Cos’è Huntington? Un nome, o un cognome, ma più comunemente una malattia neurodegenerativa genetica che colpisce soprattutto la popolazione occidentale, si manifesta intorno alla mezza età (tra la seconda metà dei trenta alla prima dei quaranta) e che offre una prospettiva di vita intorno ai venti anni. Prima i problemi di coordinamento muscolare, poi il declino cognitivo e i problemi psichiatrici. Si possono trattare in parte i suoi sintomi, ma una cura non c’è.

È possibile restituire un po’ di abilità però, ora anche grazie al design. Di questo parla la mostra aperta alla Triennale di Milano con il coordinamento dello studio Ghigos Ideas di Monza, che dopo avere vinto il bando creattivi della Camera di commercio di Monza e Brianza con il fablab/makerspace Ideas bit factory ha sviluppato “Secondo nome: Huntington – Design for All, Design for Huntington”: è il lavoro di quindici designer e di tutti i makerspace/fablab di Milano.

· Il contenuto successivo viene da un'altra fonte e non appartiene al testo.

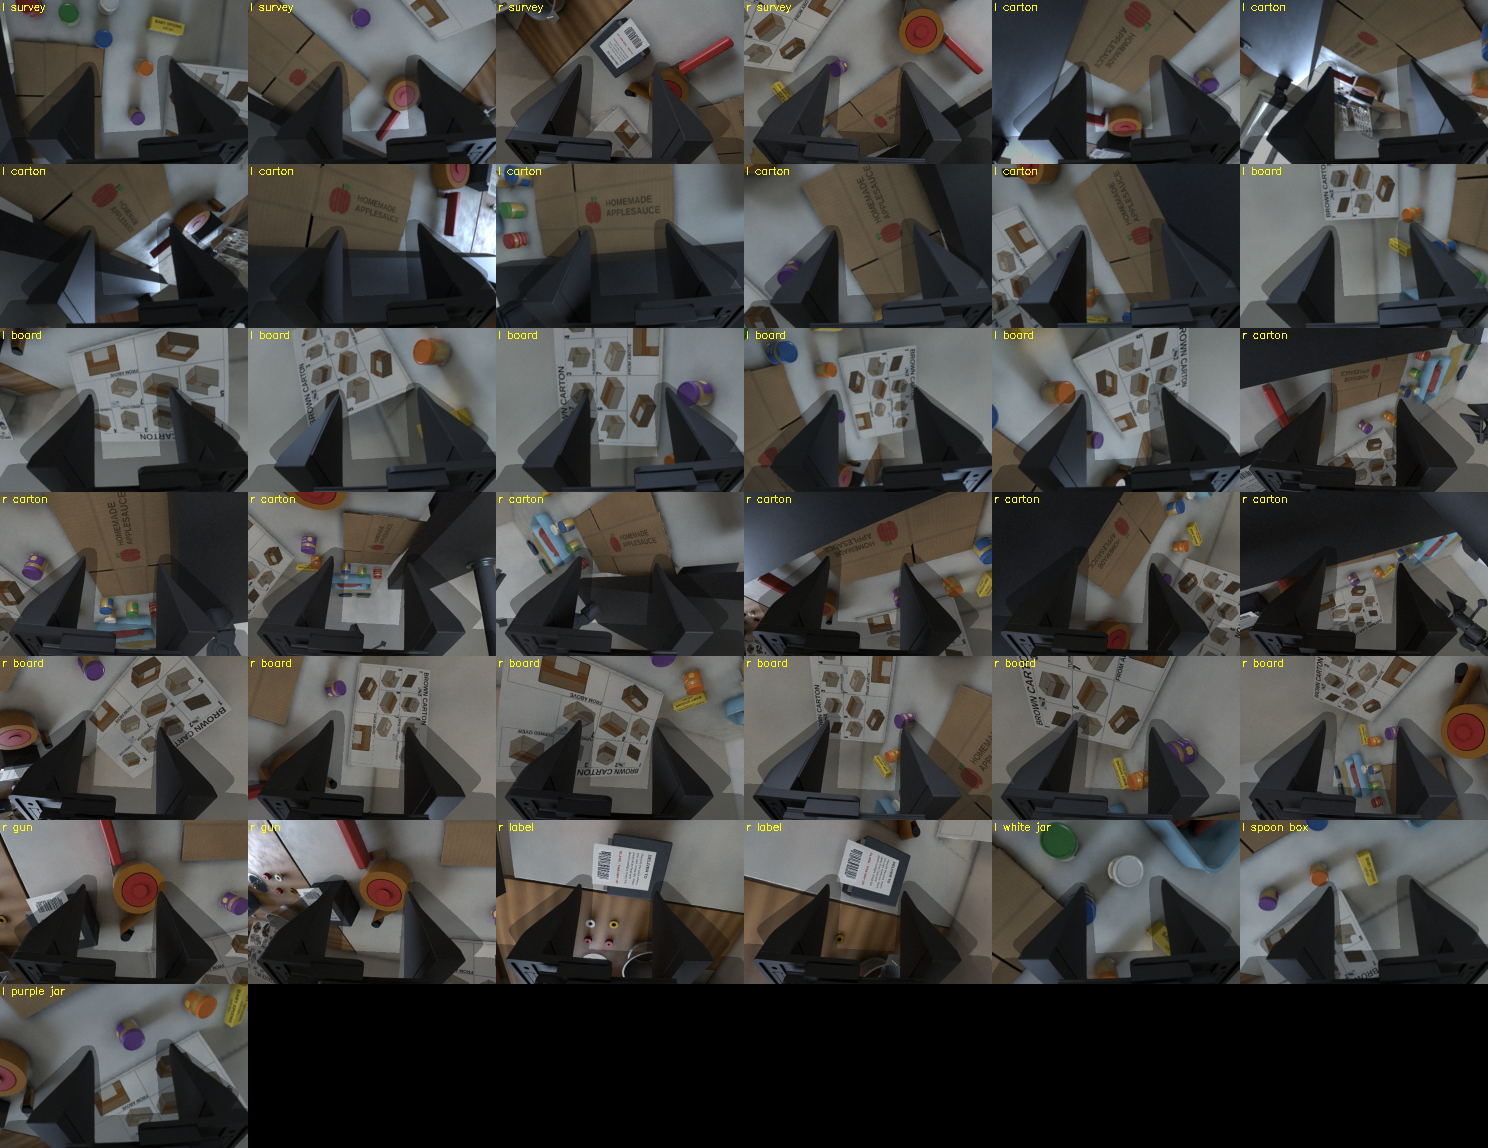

Fino al 30 luglio sarà possibile vedere i progetti realizzati in un anno con il coinvolgimento di “familiari, designers, biologi, ricercatori e fablab/makerspace milanesi, tutti chiamati a mettersi in gioco e fare rete per riflettere insieme sulla malattia con uno sguardo distante da tabù, stereotipi e pregiudizi che troppo spesso accompagnano l’Huntington. Una malattia che, come un secondo nome, il destino attribuisce alla persona: un’eredità familiare che da quel momento la accompagna, diventando parte integrante della sua identità” scrive la presentazione della mostra curata da Davide Crippa.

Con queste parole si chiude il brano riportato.